I'm using two numpy arrays of floating point numbers
Rs = np.linspace(*realBounds, realResolution, dtype=fdtype)
Is = np.linspace(*imagBounds, imagResolution, dtype=fdtype)
to make a grid Zs
of complex numbers with shape (realResolution, imagResolution)
. I'd like to only specify the datatype of Zs
and use this to determine the float datatype fdtype
.
As I understand it from this page, complex datatypes are always represented as two floats with the same datatype, hence why Rs
and Is
both have dtype=fdtype
. If the datatype of Zs
is specified as np.csingle
then I'd like fdtype
to be np.single
, if it's specified as np.dtype("complex128")
then I'd like fdtype
to be np.dtype("float64")
, and so on. Is there a nice way to do this?

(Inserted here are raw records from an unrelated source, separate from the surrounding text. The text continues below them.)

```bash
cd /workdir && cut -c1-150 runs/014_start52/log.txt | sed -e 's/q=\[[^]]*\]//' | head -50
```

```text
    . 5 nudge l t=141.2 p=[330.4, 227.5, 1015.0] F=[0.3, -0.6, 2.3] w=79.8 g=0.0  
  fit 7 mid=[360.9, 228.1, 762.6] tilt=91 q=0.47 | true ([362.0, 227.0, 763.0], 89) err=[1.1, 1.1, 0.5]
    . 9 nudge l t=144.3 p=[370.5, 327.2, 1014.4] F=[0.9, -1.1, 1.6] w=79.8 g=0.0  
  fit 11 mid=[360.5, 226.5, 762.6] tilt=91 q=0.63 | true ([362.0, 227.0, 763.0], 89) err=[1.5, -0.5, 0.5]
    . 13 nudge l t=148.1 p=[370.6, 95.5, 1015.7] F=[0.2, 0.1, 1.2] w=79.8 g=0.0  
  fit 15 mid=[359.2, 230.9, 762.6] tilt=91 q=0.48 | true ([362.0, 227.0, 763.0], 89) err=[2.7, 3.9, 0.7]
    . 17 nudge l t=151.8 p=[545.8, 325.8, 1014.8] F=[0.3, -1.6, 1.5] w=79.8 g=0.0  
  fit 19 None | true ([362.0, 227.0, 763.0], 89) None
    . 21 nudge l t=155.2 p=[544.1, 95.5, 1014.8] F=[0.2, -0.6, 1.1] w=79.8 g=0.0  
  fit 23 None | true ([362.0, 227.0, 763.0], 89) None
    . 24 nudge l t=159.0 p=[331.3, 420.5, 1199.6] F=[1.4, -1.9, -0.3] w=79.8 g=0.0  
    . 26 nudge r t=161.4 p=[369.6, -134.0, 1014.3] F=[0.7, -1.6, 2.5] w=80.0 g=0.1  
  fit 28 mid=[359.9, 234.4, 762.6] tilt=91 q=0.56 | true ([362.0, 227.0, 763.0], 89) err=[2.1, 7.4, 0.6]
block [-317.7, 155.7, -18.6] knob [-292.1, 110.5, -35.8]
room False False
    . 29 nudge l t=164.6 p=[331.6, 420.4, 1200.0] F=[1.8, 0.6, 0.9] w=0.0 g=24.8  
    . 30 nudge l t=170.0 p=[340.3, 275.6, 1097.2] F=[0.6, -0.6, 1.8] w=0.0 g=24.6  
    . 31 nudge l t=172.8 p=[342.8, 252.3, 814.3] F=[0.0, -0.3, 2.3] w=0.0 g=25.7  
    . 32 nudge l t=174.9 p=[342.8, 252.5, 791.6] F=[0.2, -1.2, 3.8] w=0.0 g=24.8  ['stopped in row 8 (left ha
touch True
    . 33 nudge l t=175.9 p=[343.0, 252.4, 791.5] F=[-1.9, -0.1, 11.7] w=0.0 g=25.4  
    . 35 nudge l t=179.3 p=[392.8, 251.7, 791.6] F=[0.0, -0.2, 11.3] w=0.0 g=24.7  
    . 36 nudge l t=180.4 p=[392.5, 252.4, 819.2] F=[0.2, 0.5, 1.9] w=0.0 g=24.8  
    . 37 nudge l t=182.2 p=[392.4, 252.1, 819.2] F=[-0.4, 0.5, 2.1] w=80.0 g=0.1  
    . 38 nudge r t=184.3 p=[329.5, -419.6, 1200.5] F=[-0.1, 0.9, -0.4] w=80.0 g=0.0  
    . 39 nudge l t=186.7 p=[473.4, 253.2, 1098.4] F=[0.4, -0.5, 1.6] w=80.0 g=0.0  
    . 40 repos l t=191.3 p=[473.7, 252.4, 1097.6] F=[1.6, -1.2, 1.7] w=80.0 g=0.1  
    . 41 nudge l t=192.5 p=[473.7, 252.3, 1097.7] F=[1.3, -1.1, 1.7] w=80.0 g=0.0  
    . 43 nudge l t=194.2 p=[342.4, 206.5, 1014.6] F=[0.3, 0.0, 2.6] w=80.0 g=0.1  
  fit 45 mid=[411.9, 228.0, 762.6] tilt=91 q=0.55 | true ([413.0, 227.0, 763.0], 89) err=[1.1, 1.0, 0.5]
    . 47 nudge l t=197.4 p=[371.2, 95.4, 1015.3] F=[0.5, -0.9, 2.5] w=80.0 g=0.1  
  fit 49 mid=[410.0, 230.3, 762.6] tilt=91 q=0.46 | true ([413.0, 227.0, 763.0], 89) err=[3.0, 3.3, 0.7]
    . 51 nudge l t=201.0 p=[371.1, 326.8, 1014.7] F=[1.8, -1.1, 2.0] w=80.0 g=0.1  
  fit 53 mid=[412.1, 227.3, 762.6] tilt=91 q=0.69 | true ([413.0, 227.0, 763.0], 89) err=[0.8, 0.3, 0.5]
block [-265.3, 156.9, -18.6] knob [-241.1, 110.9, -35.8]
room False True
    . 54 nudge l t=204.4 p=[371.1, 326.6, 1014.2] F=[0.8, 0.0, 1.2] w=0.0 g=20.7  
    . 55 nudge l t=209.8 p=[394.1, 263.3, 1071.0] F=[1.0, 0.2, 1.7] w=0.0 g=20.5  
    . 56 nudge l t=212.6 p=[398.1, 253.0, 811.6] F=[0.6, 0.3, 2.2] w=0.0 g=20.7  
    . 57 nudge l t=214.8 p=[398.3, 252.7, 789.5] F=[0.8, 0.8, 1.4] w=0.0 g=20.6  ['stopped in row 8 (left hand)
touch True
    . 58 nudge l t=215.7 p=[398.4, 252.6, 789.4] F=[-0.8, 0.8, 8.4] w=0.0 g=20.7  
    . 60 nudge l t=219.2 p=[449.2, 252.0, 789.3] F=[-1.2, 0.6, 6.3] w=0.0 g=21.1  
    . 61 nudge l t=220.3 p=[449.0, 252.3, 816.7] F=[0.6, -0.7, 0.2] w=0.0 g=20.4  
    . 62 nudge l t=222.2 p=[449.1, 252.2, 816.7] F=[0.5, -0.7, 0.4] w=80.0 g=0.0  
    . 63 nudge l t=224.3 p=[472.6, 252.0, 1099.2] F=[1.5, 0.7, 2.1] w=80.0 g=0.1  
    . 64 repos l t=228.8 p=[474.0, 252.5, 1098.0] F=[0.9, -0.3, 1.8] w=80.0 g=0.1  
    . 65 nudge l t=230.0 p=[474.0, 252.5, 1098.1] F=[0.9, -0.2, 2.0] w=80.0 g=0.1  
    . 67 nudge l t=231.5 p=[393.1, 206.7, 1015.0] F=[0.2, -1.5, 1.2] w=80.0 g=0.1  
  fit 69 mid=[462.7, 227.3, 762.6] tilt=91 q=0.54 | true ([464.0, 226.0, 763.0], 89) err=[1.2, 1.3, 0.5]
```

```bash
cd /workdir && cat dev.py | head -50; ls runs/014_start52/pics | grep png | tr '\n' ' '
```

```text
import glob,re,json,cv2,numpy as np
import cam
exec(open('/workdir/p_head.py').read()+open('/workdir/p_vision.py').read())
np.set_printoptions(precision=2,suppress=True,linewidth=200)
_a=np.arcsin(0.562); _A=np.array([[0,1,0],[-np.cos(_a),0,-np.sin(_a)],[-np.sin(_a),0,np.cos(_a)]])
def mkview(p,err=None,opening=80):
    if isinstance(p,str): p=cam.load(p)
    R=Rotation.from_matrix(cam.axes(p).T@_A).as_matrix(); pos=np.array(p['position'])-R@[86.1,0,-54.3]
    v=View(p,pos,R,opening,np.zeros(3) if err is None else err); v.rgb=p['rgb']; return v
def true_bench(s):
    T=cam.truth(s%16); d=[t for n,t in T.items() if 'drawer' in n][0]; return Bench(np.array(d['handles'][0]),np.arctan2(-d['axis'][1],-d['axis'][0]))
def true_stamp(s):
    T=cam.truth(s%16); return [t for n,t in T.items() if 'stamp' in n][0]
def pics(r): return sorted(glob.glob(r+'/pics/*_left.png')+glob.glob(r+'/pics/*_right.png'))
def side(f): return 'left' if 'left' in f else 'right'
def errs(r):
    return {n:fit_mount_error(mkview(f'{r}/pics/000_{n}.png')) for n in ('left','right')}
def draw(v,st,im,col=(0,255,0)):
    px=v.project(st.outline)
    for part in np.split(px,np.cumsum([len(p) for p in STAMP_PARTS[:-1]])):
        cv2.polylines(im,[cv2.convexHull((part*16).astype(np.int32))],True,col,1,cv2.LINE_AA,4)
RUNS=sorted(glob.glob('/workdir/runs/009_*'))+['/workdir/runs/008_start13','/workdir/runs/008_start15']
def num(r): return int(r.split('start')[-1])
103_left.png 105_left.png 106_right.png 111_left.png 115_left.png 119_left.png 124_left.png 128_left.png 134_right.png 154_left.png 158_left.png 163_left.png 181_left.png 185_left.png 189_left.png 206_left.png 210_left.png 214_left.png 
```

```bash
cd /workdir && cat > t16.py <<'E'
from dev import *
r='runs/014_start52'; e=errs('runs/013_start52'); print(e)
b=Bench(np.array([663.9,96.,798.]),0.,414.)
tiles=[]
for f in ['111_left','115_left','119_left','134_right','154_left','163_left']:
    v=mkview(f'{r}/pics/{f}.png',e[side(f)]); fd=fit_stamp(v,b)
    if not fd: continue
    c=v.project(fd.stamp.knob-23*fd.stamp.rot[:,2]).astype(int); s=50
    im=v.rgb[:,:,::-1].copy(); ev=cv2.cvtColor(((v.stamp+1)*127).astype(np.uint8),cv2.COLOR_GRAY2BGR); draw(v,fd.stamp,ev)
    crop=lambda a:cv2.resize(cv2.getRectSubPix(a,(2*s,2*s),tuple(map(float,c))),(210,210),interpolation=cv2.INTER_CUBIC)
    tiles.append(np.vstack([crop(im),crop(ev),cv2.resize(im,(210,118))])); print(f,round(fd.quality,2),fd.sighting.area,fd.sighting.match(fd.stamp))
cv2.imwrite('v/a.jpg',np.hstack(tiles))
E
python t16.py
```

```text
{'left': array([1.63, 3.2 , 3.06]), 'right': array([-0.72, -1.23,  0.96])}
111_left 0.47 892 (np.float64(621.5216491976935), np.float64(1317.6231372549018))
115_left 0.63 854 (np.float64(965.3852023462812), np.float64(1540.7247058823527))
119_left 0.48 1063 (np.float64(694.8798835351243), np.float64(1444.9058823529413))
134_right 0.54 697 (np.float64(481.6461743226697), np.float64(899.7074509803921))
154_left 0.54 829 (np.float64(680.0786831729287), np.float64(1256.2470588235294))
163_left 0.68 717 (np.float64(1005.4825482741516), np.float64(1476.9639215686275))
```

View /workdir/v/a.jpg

Edit: I'm equally interested in the inverse function which sends, for example, np.single
to np.csingle
.
I don't think there is such a function in numpy but you can easily roll your own using num
, which uniquely identifies each of the built-in types:
def get_corresonding_dtype(dt):
return {11: np.csingle,
12: np.cdouble,
13: np.clongdouble,
14: np.single,
15: np.double,
16: np.longdouble}[np.dtype(dt).num]
The dict was obtained from {np.dtype(dt).num: dt for dt in (np.single, np.double, np.longdouble, np.csingle, np.cdouble, np.clongdouble)}
which returns
{11: numpy.float32,
12: numpy.float64,
13: numpy.longdouble,
14: numpy.complex64,
15: numpy.complex128,
16: numpy.clongdouble}
on win-amd64
(sysconfig.get_platform()
). The names may vary, e.g. on linux-x86_64
it shows numpy.complex256
instead of numpy.clongdouble
, but thanks to num
you don't need to pay attention to it.
So for instance for all of np.double
, np.float_
, np.float64
, float
, 'float64'
etc., get_corresonding_dtype
will return numpy.complex128
.
If you like you can also add np.half
as 23: np.csingle
to the dict, as there's no complex half/float16 type in numpy.